Thinking about all that and going back to it during the following days and nights, lying in bed in a room that had been mine or sitting in a chair in the hallway of a hospital that was starting to feel familiar, in front of a round window into the room where my father was dying, I told myself that I had the material for a book and that this material had been given to me by my father, who had created a narrative in which I would have to be both the author and the reader, discovering as I narrated, and I wondered if my father had done it deliberately, if he had foreseen that one day he wouldn’t be there to carry out the task himself and that this day was approaching, and he had wanted to leave a mystery as my inheritance; and I also wondered if he’d approve, as a journalist and therefore as someone who paid much more attention to the truth than I ever did. I’ve never felt comfortable with the truth. I had tried to stonewall it and give it the slip; I’d gone off to another country that hadn’t been a reality for me from the very start, a place where the oppressive situation that was real to me for many years did not exist.
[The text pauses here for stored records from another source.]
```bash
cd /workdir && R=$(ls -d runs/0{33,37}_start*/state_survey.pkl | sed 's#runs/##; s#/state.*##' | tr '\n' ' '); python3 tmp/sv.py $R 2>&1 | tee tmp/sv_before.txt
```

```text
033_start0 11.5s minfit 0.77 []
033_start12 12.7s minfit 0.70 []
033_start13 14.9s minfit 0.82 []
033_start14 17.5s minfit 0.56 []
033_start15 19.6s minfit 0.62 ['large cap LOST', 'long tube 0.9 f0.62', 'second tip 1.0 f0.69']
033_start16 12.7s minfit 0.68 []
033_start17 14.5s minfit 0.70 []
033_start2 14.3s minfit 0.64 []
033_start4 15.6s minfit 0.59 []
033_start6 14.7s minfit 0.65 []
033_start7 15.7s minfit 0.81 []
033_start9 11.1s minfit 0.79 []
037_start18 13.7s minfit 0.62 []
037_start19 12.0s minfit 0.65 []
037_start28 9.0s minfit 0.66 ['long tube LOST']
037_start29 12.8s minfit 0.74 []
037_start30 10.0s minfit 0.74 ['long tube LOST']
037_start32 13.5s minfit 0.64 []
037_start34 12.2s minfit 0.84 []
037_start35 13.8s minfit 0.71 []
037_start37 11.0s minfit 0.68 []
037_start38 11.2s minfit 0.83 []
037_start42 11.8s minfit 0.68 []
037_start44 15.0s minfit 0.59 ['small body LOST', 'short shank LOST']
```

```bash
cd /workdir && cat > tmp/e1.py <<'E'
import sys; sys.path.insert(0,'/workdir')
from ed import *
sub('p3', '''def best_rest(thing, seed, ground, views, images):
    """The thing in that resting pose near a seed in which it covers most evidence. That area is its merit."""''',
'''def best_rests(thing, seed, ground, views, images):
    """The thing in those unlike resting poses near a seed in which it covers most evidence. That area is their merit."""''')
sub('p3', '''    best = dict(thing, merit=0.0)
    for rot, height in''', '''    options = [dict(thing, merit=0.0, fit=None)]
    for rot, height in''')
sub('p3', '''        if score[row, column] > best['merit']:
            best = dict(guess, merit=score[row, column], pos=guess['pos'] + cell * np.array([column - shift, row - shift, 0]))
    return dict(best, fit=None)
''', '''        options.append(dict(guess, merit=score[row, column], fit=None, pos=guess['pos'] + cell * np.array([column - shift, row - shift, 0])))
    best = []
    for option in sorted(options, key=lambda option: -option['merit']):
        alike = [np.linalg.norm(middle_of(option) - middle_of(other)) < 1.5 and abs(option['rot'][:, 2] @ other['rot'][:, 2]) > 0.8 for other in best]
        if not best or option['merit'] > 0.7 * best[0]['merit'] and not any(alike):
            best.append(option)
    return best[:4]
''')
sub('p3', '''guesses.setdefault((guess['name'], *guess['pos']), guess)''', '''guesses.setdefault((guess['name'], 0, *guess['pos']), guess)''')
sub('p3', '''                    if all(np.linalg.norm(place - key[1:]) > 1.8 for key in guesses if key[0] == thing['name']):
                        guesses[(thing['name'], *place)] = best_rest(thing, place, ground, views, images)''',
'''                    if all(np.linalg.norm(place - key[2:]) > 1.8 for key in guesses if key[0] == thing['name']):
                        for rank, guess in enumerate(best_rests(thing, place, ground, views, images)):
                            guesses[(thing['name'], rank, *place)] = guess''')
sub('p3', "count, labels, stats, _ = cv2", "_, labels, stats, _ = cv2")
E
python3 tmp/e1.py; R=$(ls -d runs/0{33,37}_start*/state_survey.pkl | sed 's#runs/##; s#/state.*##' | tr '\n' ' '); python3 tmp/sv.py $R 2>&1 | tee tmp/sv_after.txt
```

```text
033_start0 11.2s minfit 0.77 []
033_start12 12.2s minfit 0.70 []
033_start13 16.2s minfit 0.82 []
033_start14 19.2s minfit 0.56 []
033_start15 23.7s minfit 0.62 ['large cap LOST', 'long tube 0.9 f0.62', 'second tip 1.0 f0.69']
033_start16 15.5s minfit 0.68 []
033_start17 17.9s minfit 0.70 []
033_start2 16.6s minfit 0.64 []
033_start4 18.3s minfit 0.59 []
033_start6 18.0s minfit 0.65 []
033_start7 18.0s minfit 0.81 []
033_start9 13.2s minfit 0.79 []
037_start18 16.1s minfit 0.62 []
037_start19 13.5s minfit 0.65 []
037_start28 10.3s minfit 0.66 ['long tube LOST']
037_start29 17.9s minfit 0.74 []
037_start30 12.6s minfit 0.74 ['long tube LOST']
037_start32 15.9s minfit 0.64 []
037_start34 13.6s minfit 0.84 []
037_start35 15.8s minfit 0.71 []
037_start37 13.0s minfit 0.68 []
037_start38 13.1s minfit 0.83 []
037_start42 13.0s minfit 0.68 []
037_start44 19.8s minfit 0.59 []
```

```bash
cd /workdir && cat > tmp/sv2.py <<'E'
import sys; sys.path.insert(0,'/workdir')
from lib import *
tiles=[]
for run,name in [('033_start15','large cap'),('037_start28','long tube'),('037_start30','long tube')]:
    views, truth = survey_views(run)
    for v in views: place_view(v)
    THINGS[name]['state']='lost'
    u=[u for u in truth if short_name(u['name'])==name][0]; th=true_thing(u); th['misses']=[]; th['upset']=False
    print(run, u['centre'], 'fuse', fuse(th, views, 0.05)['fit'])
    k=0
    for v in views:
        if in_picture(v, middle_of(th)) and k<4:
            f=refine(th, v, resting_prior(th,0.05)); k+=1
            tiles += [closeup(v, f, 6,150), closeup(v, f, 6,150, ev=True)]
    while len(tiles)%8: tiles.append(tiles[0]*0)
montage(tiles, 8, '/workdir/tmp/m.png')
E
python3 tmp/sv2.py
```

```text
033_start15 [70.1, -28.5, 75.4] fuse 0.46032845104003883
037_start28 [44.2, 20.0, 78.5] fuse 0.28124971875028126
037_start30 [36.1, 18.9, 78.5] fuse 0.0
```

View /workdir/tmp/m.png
I wondered, still and again, what my father would have thought of my writing a story I barely knew; I knew how it ended — it was obvious it ended in a hospital, as almost all stories do — but I didn’t know how it began or what happened in the middle. What would my father think of my telling his story without understanding it completely, chasing after it in the stories of others as if I were the coyote and he the roadrunner and I had to resign myself to watching him fade into the horizon, leaving behind a cloud of dust, the wind taken out of my sails; what would my father think of my telling his story — the story of all of us — without really knowing the facts, with dozens of loose ends that I would knot up slowly to construct a narrative that stumbled along contrary to everything I’d set out to do, in spite of my being, inevitably, its author. What had my father been? What had he wanted? What was this backdrop of terror that I’d wanted to forget all about but that had come back to me when the pills ran out and I discovered the story of those disappearances, which my father had made his, which he’d explored as much as he could so he wouldn’t have to venture into his own story?